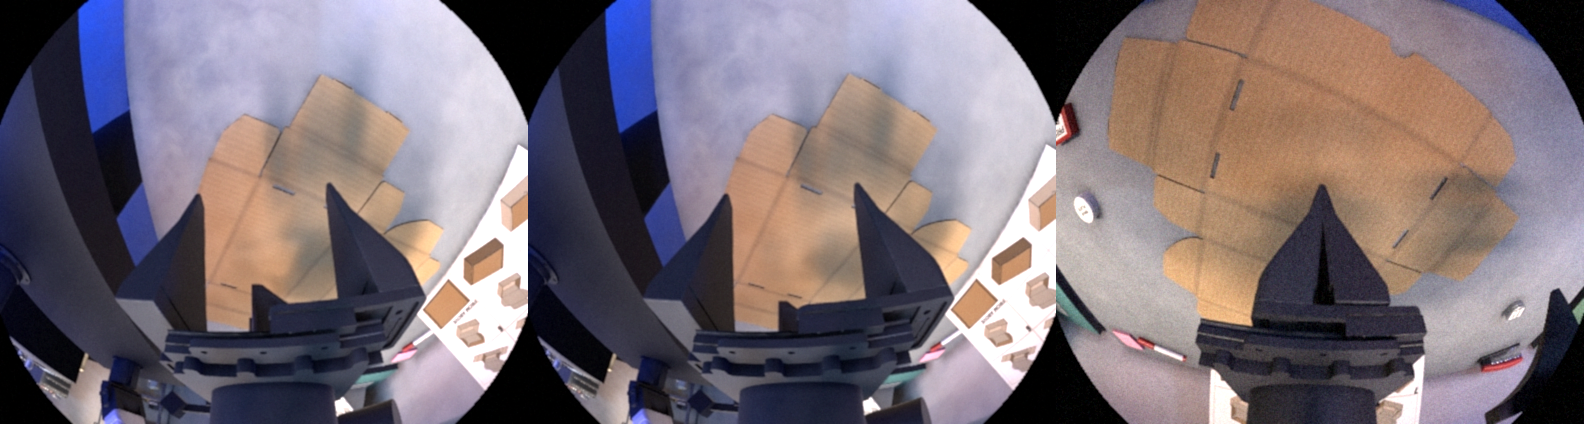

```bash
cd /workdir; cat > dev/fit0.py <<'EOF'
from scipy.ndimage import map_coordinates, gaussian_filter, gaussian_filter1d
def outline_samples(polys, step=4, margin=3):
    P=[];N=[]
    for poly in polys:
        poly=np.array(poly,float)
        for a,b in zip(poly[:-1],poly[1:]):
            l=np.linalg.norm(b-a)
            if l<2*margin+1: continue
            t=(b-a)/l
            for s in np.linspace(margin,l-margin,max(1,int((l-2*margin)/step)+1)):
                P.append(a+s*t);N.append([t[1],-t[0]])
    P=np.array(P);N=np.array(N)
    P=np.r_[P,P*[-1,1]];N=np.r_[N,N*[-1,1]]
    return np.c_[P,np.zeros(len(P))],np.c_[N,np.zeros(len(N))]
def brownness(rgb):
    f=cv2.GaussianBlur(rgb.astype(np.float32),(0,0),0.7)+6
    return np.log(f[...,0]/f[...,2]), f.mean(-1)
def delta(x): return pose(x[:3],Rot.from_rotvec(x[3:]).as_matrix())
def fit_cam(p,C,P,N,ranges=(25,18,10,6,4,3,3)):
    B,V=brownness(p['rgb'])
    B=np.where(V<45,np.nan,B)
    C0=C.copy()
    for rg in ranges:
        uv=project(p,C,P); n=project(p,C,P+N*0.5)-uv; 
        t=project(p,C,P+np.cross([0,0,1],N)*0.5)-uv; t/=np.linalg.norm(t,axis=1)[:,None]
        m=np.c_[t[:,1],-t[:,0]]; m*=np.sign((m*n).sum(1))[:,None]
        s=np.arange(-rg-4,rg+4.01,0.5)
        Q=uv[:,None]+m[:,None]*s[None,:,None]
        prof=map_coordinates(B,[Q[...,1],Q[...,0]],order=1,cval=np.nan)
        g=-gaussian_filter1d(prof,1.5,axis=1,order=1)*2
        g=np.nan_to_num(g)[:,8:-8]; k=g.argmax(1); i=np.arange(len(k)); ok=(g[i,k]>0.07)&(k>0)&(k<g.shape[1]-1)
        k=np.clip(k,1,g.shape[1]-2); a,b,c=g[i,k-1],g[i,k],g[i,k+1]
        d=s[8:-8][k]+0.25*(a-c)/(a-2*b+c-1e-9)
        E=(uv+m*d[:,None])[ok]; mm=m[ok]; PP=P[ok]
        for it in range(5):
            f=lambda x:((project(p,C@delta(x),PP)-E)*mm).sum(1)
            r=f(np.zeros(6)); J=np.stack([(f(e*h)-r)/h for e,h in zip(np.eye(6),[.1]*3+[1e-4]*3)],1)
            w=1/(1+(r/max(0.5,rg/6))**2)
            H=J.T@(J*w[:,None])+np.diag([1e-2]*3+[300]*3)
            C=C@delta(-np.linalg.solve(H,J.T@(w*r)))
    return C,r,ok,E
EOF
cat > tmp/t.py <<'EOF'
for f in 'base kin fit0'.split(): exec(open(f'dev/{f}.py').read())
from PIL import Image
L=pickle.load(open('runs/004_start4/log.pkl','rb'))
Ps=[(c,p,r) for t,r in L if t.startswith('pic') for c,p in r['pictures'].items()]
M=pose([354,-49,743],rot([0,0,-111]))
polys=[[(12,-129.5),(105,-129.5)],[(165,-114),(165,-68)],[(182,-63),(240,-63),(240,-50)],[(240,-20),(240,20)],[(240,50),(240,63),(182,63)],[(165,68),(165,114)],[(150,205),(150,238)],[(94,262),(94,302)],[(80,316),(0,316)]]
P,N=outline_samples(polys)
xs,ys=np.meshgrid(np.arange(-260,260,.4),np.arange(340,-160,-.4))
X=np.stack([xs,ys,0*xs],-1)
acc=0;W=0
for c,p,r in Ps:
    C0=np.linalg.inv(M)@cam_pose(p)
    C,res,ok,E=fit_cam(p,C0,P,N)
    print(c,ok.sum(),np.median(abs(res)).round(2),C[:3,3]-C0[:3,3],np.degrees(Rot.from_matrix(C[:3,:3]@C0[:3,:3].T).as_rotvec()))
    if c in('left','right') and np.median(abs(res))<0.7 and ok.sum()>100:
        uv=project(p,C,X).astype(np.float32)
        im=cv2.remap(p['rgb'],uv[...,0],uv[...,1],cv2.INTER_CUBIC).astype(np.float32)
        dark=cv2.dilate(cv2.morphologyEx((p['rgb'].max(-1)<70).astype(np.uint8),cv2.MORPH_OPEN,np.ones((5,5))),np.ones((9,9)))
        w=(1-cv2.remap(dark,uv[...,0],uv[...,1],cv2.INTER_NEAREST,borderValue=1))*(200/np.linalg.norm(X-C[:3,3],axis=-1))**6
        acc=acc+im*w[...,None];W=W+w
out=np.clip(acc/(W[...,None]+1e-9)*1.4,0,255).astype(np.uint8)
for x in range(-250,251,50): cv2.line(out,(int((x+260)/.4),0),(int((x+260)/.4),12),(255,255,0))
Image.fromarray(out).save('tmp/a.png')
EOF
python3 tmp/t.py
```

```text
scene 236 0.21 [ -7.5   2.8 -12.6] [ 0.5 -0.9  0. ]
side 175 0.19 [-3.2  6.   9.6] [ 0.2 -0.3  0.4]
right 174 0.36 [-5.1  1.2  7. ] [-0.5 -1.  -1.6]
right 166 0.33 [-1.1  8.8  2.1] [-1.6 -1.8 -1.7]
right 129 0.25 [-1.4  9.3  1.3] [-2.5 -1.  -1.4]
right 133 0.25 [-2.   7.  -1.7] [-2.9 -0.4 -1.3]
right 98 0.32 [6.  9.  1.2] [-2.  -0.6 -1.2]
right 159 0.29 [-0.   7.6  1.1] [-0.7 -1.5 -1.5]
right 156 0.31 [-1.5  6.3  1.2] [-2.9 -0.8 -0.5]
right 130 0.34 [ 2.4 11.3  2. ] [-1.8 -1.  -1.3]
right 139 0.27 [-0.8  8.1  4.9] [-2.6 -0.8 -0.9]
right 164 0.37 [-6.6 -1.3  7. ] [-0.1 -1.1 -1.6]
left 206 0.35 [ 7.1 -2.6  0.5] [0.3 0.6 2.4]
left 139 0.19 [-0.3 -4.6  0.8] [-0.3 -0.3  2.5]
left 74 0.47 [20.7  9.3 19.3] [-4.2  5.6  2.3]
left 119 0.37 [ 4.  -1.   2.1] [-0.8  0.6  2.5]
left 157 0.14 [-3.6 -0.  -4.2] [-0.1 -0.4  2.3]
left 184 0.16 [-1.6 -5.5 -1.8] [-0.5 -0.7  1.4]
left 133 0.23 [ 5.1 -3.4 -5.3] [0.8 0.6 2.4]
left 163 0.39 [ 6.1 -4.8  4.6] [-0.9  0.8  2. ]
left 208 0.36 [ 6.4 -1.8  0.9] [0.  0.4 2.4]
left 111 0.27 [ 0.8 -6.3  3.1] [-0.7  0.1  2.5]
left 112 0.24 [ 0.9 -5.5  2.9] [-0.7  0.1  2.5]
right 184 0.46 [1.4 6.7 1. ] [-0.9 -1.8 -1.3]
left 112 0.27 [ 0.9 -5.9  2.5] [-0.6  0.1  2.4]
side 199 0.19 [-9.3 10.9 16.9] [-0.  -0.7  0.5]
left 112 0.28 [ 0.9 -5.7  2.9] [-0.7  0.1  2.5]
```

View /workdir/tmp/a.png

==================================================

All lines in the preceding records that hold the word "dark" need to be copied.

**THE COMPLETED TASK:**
        dark=cv2.dilate(cv2.morphologyEx((p['rgb'].max(-1)<70).astype(np.uint8),cv2.MORPH_OPEN,np.ones((5,5))),np.ones((9,9)))
        w=(1-cv2.remap(dark,uv[...,0],uv[...,1],cv2.INTER_NEAREST,borderValue=1))*(200/np.linalg.norm(X-C[:3,3],axis=-1))**6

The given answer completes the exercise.